Maria Ferreira / @impressoesdemaria 08/10/2019A guerra é às drogas mesmo?Este livro é resultado da pesquisa de mestrado em Serviço Social de Daniela Ferrugem, pela Pontifícia Universidade Católica do Rio Grande do Sul (PUCRS), em 2017, publicado pela Editorial Letramento em 2019.
A pesquisa é dividida em cinco capítulos, sendo que no segundo a pesquisadora aborda a questão das substâncias, das pessoas e as relações estabelecidas entre as duas, fazendo uma retomada histórica do uso de drogas ao longo do tempo e as modificações pelas quais as drogas passaram no que diz respeito aos seus usos. O terceiro capítulo discute o proibicionismo das drogas no Brasil e o quarto faz uma análise de documentos, revisão da literatura sobre o assunto e traz dados estatísticos, discutindo principalmente a criação da Lei de Drogas, em 2006.
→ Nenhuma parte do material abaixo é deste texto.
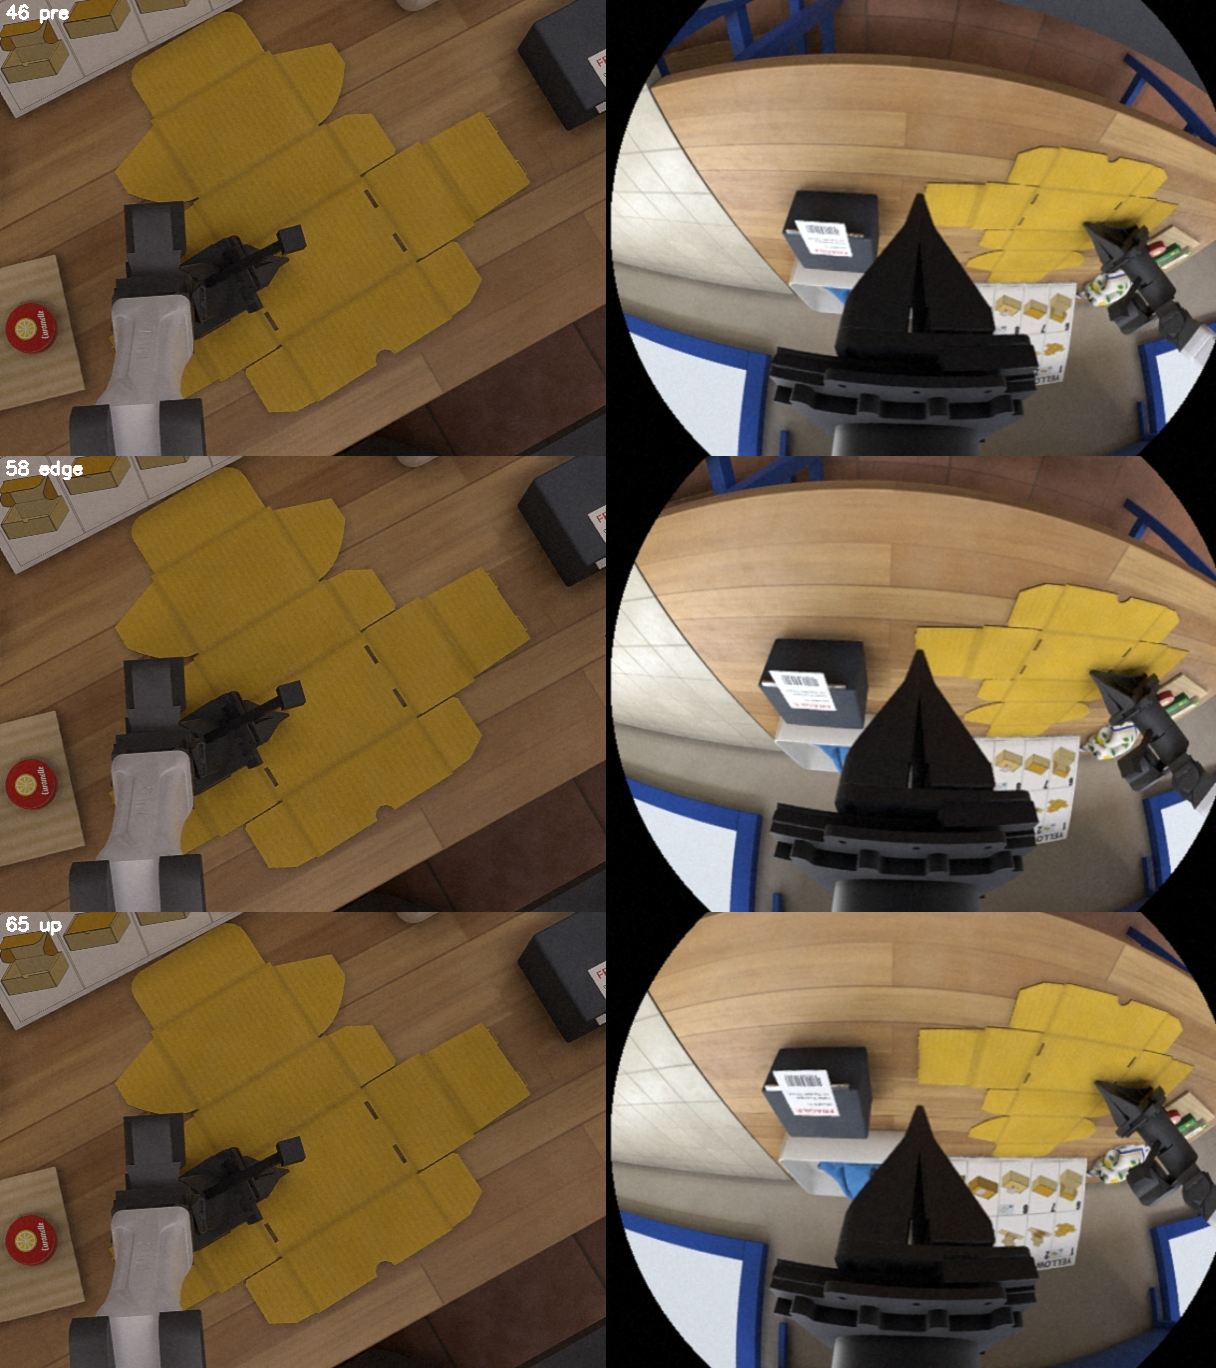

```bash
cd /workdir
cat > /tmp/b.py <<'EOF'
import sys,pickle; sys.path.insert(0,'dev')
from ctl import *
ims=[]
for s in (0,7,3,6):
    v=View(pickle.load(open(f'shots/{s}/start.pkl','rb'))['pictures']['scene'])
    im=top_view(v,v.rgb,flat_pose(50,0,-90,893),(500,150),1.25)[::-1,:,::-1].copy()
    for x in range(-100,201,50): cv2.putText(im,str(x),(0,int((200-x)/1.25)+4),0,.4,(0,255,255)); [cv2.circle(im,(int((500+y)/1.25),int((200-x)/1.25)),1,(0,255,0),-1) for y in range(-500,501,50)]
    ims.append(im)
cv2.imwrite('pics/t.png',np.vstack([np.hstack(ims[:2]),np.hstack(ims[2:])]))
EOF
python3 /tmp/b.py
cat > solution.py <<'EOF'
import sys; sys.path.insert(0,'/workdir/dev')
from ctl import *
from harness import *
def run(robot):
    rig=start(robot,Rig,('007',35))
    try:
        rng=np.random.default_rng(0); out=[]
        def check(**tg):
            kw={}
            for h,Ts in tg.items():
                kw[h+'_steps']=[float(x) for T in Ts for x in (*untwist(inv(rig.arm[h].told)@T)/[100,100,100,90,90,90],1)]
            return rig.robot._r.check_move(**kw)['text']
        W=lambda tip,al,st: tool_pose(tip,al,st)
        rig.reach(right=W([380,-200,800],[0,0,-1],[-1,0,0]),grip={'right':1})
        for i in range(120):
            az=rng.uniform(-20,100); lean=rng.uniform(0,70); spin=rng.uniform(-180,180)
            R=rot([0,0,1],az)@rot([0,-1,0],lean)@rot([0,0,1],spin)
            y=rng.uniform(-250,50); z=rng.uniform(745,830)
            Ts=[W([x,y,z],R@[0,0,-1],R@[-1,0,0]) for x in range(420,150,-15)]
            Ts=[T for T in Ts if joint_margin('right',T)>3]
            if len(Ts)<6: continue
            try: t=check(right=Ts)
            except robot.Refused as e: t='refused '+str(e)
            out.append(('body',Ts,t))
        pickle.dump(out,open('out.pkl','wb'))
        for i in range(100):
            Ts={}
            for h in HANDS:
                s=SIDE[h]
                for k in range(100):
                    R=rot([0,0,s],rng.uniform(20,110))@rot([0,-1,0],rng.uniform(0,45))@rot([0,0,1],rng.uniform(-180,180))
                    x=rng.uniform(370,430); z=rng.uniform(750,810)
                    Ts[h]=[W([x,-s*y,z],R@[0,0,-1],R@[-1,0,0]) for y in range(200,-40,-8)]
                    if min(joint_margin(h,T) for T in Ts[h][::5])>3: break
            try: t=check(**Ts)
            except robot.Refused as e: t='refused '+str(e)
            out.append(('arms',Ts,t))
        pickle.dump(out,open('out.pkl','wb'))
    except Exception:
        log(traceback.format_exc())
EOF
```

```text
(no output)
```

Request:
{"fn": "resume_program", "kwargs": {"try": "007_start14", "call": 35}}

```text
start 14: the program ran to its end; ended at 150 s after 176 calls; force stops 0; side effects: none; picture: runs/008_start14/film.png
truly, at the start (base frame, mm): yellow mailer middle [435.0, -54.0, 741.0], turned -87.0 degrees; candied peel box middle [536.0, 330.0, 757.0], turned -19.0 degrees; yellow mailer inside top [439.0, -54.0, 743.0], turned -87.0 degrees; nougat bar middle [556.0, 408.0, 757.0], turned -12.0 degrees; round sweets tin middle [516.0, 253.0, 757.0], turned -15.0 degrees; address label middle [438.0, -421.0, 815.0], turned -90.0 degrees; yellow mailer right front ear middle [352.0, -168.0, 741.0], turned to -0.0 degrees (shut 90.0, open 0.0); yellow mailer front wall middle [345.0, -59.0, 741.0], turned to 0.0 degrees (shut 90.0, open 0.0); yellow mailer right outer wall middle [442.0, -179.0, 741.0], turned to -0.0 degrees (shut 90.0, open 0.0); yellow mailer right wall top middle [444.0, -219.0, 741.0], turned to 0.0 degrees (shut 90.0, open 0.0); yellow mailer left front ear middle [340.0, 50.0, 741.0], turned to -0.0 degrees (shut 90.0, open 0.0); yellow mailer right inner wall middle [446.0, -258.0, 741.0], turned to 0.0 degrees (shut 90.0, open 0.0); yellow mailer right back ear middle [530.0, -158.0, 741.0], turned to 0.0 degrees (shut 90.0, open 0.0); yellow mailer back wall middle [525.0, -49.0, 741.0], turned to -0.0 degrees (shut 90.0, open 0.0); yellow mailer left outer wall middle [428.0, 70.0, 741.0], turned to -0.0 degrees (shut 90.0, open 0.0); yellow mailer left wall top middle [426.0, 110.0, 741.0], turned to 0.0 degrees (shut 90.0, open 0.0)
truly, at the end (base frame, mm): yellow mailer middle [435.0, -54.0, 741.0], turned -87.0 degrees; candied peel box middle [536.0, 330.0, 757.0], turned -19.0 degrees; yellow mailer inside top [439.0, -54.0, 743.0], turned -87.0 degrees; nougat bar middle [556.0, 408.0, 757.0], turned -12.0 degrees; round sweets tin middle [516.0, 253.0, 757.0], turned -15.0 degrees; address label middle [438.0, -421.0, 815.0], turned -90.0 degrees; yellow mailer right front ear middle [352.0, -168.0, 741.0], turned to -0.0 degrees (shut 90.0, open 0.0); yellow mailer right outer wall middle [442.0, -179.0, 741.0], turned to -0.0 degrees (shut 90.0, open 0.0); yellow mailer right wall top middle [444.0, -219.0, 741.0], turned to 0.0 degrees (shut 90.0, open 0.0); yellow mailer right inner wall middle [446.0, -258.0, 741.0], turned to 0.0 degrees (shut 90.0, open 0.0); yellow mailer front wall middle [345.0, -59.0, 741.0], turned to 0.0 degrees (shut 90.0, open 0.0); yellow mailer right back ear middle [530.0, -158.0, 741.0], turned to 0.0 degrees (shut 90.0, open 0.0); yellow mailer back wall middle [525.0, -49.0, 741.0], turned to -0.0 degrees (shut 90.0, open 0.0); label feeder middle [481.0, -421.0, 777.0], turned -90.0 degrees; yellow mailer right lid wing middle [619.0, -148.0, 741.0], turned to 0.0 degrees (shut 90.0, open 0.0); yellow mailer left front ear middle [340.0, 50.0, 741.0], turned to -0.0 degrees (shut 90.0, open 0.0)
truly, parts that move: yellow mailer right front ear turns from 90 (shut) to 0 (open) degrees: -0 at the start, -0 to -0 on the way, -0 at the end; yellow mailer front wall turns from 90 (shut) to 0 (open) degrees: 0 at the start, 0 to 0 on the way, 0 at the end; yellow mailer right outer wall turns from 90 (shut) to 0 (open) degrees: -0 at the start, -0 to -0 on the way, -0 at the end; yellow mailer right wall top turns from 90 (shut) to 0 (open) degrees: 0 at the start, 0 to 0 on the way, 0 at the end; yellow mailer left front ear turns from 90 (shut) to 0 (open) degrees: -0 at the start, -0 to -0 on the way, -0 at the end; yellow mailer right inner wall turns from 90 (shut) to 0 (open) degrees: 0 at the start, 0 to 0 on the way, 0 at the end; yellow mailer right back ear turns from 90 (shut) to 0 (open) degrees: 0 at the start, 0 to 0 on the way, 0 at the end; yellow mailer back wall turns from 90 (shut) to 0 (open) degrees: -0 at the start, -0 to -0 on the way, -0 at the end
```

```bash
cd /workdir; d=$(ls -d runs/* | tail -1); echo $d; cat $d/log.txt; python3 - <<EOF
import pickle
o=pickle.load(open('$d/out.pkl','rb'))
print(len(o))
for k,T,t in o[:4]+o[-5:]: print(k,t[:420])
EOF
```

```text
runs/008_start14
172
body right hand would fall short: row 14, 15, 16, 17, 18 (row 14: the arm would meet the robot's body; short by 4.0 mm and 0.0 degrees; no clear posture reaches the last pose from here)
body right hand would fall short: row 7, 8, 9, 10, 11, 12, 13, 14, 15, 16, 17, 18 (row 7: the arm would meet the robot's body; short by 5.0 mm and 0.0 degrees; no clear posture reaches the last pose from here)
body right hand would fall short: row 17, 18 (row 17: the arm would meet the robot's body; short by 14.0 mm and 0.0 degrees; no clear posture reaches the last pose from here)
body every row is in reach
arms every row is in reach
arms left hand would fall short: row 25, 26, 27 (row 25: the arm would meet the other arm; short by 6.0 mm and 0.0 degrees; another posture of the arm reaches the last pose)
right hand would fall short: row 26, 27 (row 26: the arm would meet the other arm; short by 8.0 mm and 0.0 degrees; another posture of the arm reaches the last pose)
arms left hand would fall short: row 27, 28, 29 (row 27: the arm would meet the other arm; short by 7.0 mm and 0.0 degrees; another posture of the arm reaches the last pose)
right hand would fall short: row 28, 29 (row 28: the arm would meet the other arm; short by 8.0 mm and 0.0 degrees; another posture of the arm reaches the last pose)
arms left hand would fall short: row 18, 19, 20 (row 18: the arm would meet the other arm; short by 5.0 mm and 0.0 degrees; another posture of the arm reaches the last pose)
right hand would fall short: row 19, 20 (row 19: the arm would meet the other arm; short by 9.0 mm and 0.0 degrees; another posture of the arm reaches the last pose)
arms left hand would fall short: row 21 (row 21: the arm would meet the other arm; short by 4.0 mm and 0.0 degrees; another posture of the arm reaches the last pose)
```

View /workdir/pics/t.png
“Uma política repressiva que consome recursos financeiros e que não reduz a oferta nem a demanda por drogas. A cada apreensão e incineração de drogas pela polícia torna-se mais visível o desequilíbrio entre repressão, produção e comércio” (p.51).
Para começar, Daniela Ferrugem faz uma pergunta instigante: “Quando decretamos guerra e as combatemos, são às substâncias que decretamos guerra?” (p.22). Essa pergunta será respondida ao longo da pesquisa e uma das respostas a que se chega é que não é uma guerra às drogas de fato, é uma guerra aos negros e pobres, porque há uma criminalização de quem faz uso e não da substâncias químicas em si, uma vez que se a pessoa for branca de classe média será taxada de usuária, enquanto se for negra e pobre, será vista como traficante. Ou seja, a guerras às drogas é uma forma de criminalização da pobreza e uma forma de genocídio da população negra.
Pesquisas como estas, que mobilizam e reúnem informações, contribuindo com o debate, são muito importantes para que a discussão seja ampliada e ocupe espaços acadêmicos, fazendo com que o senso comum reveja suas opiniões.
“Se não for superada a hierarquia racial, fundante na sociedade brasileira, não há como se buscar a superação da desigualdade social. Há que ser ultrapassada a dicotomia raça e classe, a classe não abarca integralmente a raça. Raça e classe são complementares, indispensáveis para se pensar as políticas públicas e a sociedade brasileira” (p.20).
Além disso, pensar a questão das drogas sob uma perspectiva racializada faz toda diferença, uma vez que é este grupo diretamente atingido pelas políticas de combate às drogas. Ao tomar raça e classe como categorias de análise, esta pesquisa encara a questão das drogas sob uma ótica interseccional e apesar de não ter como objetivo analisar a forma como o gênero tem influência, a pesquisadora também traz dados sobre o papel das mulheres nesta questão, principalmente no diz respeito ao aumento da população carcerária feminina.
Assim, esta pesquisa nos direciona para não pensarmos o uso das drogas por uma lente moral, taxando quem usa como dependente químico e nos fazendo atentar ao contexto de uso, que é determinante na relação que o usuário estabelece com a droga, porque enquanto a questão as drogas for discutida somente pelo viés da patologia, pouco se poderá avançar no debate. Por isso também, a pesquisadora opta pelo uso do termo “substâncias psicoativas” ao invés de “drogas”, que traz em si uma valoração negativa.
“Os blindados e tanques chegaram hoje onde as políticas de saúde, educação, lazer, saneamento básico, mobilidade urbana, emprego e renda não chegaram nos últimos 40 anos” (p.100).
Leitura mais do que indicada para quem quer entender mais sobre o assunto, esteja já inserido no debate ou começando agora. Também indico que assistam ao vídeo Cracolância, Guerra às drogas e Genocídio negro, do canal Afros e Afins, da Nátaly Neri, que é bastante complementar ao assunto tratado neste livro.